Quando se diz que o Metallica "acabou" (ou "morreu"), costuma-se insinuar que o som se afastou totalmente do metal. Isso não condiz com a realidade. É claro que nada do repertório recente remete diretamente a "Master of Puppets" ou "Creeping Death", mas as guitarras distorcidas, os vocais de James Hetfield e a energia continuam presentes.
O Metallica não voltará a ser como no início da carreira. Ainda assim, nunca virou "o novo Backstreet Boys".
"O Dream Theater faz músicas para músicos"
Maior nome da história do metal progressivo, o Dream Theater é reconhecido pela complexidade musical, expressa em composições intrincadas - e, em alguns casos, extensas. O virtuosismo dos integrantes serve de combustível para uma narrativa repetida por detratores, que tratam o alto nível técnico como puro preciosismo.

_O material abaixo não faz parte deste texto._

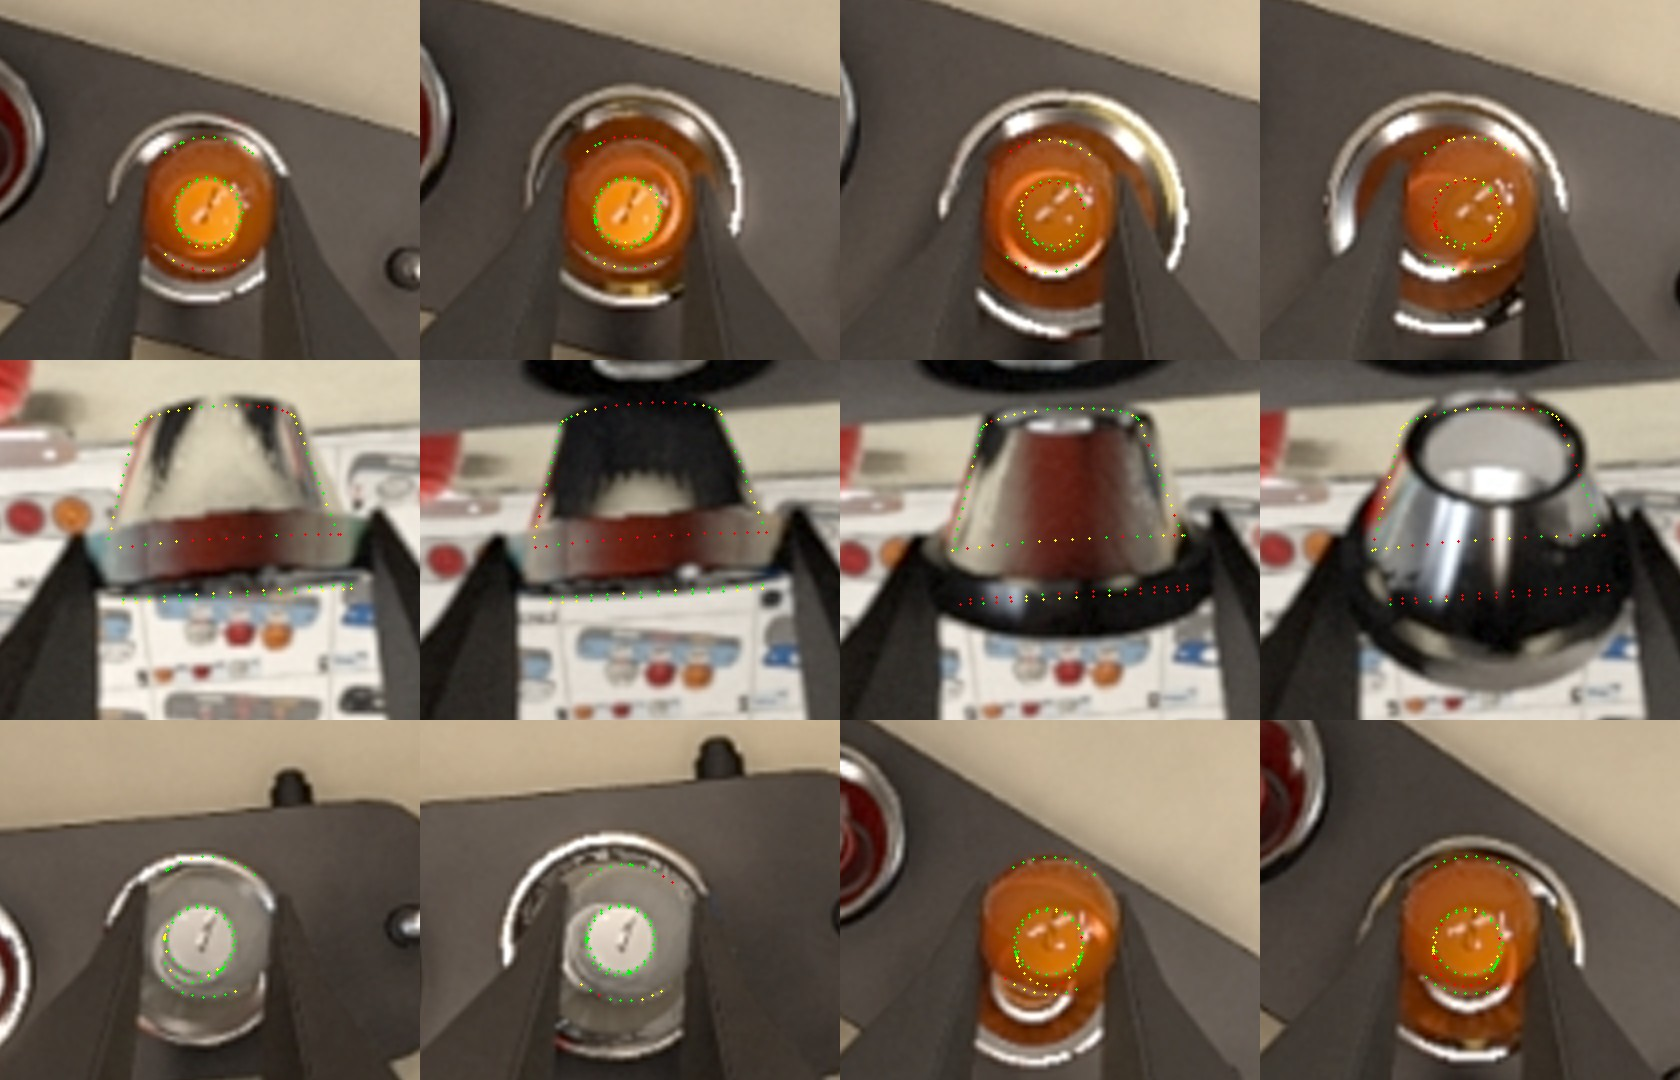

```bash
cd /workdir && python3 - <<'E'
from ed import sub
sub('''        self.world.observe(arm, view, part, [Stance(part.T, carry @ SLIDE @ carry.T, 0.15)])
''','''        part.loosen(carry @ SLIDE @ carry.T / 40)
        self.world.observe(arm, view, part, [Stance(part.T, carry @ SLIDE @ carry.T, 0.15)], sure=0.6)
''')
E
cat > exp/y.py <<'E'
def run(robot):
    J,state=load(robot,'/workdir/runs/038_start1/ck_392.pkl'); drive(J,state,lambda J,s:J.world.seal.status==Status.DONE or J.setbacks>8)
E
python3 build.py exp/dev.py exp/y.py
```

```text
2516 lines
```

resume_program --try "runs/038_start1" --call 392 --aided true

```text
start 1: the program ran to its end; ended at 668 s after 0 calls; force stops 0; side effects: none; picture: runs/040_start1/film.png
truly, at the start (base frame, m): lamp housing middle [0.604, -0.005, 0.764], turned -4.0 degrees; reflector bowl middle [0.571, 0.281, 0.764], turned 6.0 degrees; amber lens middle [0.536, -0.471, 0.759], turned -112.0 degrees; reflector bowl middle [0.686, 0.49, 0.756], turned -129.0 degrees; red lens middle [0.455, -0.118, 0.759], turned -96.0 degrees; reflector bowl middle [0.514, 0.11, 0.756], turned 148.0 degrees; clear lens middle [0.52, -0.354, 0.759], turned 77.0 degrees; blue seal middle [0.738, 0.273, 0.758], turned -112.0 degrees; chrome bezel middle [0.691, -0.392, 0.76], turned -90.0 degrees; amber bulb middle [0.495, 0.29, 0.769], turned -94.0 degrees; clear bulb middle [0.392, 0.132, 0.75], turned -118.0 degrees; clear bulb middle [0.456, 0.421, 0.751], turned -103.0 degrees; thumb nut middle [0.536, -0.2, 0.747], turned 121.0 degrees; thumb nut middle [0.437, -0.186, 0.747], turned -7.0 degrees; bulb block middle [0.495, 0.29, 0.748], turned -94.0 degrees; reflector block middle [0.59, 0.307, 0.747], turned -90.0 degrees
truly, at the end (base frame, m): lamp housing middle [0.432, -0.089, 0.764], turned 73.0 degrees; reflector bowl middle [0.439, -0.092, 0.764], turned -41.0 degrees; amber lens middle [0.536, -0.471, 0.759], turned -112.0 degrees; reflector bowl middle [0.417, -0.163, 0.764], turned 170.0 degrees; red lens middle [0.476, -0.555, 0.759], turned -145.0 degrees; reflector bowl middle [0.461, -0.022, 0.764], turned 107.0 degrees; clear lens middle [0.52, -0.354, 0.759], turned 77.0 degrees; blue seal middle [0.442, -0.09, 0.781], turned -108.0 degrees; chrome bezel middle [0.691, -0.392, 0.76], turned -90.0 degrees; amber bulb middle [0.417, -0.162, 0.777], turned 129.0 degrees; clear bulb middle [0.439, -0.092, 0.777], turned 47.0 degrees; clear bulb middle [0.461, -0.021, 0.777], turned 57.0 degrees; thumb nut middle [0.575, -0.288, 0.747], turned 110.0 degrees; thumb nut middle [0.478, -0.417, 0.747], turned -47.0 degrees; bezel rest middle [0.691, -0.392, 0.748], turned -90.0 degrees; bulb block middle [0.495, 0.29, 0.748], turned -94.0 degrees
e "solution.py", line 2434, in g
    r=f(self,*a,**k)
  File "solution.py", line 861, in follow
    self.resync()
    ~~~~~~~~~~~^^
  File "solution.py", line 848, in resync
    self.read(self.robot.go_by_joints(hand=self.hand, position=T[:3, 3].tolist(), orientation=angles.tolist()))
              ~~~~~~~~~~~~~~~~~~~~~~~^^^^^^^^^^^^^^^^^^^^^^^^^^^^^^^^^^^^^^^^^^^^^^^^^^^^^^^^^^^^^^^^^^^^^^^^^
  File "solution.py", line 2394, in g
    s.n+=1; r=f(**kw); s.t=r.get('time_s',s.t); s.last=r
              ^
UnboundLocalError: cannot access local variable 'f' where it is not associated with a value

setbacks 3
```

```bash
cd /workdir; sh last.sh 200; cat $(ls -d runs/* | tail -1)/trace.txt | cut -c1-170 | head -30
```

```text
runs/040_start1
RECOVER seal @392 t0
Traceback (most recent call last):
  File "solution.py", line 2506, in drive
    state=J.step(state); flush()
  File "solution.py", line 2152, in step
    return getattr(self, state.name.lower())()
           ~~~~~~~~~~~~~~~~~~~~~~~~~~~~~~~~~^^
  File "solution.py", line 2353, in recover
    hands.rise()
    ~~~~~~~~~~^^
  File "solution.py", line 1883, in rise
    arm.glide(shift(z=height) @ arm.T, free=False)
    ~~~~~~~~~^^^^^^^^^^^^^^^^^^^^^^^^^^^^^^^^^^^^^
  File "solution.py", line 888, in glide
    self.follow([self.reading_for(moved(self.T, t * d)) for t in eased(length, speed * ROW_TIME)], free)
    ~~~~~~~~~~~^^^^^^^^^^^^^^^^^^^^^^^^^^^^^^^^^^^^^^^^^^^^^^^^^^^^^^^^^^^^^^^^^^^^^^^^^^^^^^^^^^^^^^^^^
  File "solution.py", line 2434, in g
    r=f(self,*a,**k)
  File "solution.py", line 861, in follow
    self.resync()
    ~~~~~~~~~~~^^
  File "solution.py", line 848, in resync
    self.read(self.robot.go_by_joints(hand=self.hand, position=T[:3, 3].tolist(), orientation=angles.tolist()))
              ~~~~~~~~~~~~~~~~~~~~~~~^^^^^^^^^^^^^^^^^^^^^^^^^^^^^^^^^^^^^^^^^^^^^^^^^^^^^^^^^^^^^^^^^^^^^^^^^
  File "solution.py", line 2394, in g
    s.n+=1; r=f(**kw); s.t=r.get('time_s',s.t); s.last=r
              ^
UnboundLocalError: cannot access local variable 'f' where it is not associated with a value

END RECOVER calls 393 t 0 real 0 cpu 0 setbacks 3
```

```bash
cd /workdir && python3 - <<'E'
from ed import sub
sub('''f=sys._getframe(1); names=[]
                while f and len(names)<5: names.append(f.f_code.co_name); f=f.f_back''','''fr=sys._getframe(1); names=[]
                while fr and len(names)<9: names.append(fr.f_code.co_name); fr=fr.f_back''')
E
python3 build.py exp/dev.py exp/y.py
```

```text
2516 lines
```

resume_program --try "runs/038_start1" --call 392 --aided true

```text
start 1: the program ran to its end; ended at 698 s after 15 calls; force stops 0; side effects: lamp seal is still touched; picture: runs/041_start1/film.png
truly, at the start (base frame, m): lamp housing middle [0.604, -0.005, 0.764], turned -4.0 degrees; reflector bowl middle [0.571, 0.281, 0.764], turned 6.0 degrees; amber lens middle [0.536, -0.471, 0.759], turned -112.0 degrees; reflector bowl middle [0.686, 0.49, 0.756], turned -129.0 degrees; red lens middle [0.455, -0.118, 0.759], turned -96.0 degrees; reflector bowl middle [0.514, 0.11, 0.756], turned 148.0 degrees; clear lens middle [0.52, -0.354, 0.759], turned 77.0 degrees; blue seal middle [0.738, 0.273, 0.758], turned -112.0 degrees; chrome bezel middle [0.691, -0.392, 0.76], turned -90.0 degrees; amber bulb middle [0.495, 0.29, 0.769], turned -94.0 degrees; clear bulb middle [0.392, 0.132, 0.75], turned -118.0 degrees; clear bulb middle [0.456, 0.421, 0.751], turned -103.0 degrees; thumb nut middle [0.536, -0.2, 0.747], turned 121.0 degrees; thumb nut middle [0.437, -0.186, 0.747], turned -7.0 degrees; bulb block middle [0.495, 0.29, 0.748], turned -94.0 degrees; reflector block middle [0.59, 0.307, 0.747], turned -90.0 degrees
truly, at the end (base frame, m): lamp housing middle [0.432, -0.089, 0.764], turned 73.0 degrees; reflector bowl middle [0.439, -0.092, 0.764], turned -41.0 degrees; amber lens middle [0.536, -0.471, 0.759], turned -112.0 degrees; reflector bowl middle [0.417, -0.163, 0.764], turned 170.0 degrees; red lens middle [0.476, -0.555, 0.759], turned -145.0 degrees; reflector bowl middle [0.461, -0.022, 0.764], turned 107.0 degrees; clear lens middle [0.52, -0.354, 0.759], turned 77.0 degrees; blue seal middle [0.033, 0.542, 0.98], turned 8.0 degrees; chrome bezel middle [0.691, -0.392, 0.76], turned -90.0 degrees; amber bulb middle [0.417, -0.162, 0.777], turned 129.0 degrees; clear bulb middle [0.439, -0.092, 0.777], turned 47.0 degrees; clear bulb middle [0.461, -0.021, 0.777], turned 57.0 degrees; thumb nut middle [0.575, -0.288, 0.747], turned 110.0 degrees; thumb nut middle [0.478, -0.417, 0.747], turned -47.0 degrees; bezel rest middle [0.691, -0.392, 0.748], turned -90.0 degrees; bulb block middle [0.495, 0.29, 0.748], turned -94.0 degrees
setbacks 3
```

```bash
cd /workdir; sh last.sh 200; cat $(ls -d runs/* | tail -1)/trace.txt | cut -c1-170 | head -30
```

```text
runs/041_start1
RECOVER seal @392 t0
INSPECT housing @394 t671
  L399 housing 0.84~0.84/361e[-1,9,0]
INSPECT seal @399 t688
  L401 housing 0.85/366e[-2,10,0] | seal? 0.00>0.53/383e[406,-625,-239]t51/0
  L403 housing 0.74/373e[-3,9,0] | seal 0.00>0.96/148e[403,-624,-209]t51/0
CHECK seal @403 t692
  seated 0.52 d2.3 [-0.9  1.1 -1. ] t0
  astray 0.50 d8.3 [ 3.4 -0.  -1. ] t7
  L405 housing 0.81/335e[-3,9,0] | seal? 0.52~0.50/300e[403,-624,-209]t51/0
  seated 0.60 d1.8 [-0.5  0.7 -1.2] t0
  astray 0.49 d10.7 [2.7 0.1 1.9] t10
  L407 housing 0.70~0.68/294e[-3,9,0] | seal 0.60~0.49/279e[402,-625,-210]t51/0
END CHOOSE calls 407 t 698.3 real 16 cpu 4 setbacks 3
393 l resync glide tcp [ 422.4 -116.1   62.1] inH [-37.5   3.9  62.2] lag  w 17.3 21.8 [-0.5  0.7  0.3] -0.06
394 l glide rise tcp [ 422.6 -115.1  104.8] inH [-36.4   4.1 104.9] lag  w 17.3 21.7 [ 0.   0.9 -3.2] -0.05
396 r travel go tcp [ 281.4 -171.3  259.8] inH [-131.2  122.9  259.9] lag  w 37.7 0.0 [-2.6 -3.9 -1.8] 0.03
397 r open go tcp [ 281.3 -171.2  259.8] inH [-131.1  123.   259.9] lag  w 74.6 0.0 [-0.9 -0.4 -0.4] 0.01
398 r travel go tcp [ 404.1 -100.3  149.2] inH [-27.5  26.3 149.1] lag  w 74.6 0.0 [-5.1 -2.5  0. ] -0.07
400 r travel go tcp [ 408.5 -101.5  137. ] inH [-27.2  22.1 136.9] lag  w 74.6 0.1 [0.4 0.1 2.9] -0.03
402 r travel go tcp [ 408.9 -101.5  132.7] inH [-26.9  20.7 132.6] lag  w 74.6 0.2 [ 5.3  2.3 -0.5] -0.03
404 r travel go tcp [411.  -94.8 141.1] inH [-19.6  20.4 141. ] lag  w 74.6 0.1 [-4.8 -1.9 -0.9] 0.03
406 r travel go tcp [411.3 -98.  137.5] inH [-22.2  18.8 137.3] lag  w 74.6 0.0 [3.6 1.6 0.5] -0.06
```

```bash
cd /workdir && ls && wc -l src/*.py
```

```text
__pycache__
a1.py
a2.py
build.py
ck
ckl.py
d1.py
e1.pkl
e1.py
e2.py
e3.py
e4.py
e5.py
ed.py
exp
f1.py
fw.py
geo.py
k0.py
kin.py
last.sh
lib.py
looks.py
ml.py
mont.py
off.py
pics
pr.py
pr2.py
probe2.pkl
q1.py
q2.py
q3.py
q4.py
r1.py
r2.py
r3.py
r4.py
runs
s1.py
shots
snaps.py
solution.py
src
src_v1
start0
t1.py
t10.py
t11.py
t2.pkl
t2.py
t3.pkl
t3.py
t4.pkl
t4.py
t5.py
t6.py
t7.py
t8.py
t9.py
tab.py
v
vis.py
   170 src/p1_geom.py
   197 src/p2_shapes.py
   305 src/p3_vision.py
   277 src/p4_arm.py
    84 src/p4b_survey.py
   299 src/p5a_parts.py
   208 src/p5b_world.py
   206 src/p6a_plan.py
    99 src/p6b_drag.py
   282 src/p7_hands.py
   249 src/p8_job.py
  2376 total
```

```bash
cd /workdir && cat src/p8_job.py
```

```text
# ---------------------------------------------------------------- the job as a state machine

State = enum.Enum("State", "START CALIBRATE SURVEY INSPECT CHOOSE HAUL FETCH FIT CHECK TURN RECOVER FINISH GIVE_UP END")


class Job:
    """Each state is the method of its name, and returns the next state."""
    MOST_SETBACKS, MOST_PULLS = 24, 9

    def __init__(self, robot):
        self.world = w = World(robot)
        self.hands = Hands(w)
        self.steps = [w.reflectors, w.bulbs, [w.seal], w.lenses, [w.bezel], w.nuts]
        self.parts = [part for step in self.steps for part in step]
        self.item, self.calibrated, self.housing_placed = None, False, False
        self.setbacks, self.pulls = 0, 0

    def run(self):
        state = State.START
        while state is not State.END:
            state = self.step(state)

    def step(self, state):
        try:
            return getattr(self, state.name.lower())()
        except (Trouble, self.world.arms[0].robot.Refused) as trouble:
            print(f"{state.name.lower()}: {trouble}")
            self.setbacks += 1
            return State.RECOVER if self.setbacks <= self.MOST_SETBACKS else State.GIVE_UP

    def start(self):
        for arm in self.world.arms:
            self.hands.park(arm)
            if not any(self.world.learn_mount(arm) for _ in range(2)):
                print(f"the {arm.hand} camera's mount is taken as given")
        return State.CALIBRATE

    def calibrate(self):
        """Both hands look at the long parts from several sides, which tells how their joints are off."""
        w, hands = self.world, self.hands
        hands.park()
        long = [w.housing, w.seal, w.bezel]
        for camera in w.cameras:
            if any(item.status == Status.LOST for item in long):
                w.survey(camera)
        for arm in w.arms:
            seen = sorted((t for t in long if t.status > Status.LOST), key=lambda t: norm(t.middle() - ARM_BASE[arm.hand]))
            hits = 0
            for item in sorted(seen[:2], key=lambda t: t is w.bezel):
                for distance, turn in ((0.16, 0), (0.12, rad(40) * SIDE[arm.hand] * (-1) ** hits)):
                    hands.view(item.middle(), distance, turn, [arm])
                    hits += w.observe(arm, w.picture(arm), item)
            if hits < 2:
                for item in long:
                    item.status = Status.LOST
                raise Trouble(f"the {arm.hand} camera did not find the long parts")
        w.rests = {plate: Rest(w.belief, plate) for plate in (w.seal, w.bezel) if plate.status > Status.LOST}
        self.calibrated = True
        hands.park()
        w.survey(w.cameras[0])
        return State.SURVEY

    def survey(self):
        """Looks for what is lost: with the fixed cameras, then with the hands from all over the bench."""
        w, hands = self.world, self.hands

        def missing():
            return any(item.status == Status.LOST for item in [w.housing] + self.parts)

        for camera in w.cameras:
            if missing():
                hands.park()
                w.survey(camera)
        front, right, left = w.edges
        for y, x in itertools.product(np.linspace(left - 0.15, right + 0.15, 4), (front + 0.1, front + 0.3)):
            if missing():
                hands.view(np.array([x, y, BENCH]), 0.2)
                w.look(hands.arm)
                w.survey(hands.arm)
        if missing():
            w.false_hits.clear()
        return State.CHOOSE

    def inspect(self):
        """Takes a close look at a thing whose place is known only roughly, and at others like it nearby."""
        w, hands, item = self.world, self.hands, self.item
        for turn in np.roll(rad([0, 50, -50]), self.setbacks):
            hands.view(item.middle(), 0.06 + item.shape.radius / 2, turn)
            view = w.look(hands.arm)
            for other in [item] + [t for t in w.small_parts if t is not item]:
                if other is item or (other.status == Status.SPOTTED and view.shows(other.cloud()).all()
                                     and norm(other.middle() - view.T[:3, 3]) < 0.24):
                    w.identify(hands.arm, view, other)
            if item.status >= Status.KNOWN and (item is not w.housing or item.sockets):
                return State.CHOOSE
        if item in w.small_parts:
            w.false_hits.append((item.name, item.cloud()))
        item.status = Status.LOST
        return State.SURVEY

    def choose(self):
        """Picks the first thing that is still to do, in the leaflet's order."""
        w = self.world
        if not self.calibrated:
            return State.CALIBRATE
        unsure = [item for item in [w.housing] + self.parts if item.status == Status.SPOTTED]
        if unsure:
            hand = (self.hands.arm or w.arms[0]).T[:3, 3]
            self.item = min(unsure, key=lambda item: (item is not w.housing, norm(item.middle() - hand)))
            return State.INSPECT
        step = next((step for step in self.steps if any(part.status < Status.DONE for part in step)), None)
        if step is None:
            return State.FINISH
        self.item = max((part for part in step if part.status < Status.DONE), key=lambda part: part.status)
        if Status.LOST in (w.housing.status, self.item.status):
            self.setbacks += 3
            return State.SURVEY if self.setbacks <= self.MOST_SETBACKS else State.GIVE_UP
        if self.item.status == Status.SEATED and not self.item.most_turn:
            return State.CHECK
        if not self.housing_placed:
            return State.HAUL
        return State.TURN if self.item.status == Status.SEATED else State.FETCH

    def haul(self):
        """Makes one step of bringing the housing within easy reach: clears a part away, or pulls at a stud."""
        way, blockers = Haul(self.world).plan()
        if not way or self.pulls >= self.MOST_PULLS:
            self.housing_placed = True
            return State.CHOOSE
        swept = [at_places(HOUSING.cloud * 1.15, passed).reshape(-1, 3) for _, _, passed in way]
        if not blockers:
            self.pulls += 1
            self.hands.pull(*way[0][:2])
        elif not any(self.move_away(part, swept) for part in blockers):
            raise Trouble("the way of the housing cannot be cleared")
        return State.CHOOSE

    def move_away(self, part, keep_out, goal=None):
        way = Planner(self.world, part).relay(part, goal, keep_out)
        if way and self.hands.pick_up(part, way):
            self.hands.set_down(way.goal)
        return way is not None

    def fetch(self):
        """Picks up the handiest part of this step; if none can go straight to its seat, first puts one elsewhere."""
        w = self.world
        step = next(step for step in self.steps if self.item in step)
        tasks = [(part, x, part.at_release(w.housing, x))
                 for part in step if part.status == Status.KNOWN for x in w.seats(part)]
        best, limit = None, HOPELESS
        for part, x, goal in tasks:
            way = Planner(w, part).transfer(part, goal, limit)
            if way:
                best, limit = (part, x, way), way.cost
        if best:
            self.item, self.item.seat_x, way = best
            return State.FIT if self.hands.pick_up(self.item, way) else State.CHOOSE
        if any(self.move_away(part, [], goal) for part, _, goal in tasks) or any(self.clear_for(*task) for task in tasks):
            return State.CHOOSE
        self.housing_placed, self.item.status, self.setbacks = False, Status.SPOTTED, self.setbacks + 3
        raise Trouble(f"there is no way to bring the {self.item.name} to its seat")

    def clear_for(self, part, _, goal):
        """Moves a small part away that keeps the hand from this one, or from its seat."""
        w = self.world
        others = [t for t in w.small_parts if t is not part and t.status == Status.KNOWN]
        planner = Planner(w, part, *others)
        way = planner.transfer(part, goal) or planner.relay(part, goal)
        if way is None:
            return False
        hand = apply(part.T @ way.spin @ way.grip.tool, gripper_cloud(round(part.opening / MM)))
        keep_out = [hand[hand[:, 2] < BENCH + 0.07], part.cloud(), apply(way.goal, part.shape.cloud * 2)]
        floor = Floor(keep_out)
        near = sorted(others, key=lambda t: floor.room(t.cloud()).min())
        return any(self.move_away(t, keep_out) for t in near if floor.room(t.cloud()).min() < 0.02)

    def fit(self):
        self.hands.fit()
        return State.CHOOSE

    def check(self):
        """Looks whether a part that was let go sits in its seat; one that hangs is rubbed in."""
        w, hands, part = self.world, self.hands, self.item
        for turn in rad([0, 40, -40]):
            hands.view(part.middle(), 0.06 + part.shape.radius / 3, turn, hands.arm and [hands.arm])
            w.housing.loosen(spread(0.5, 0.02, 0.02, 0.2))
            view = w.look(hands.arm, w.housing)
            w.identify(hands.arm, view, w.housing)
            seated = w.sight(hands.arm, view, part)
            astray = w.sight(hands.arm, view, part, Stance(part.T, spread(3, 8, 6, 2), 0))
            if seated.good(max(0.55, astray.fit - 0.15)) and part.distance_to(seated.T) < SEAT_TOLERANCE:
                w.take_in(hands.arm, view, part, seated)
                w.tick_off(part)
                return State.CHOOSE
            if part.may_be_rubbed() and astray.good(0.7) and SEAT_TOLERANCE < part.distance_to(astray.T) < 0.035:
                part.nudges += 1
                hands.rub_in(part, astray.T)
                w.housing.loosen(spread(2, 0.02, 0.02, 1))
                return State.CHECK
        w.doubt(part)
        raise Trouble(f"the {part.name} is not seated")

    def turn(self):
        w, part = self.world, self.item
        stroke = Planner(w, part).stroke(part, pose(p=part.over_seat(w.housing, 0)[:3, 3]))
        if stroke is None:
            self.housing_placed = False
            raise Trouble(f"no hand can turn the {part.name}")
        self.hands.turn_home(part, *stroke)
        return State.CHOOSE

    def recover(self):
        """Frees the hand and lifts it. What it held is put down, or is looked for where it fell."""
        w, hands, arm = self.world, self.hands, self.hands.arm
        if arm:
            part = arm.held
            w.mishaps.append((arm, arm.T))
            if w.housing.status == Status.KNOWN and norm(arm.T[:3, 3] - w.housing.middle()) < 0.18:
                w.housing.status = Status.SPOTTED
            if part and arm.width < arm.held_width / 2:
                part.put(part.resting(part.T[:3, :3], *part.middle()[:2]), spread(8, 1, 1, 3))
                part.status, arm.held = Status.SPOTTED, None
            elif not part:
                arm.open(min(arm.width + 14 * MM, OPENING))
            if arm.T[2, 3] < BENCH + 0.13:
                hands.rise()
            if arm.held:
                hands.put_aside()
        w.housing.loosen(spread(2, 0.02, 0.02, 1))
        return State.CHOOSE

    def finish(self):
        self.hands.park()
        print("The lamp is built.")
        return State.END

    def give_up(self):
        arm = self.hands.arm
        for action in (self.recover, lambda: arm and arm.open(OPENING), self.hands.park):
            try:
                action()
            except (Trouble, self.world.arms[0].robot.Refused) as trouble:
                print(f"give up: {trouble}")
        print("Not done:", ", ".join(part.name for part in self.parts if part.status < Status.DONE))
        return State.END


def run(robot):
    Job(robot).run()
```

Na visão dos críticos, o quinteto faz "músicas para músicos". A frase sugere que as composições seriam desprovidas de emoção ou que só poderiam ser apreciadas por quem "entende demais" do assunto.
O catálogo do Dream Theater, porém, reúne faixas que enfraquecem essa hipótese. Da bela e melancólica "Another Day" à radiofônica "I Walk Beside You", passando por "Pull Me Under", "Forsaken", "Panic Attack" e "The Mirror", a banda criou obras palatáveis que não exigem estudo aprofundado nem atenção exagerada.
É verdade que os músicos dominam como poucos seus respectivos instrumentos. Transformar essa característica em defeito, no entanto, costuma revelar mais desconhecimento do que argumento - e criticar sem conhecer raramente faz sentido.
Dito isso, vale uma reflexão. Antes de repetir uma dessas "verdades" prontas, talvez seja interessante ouvir com mais atenção. Nem toda frase popular resiste a uma análise um pouco mais cuidadosa.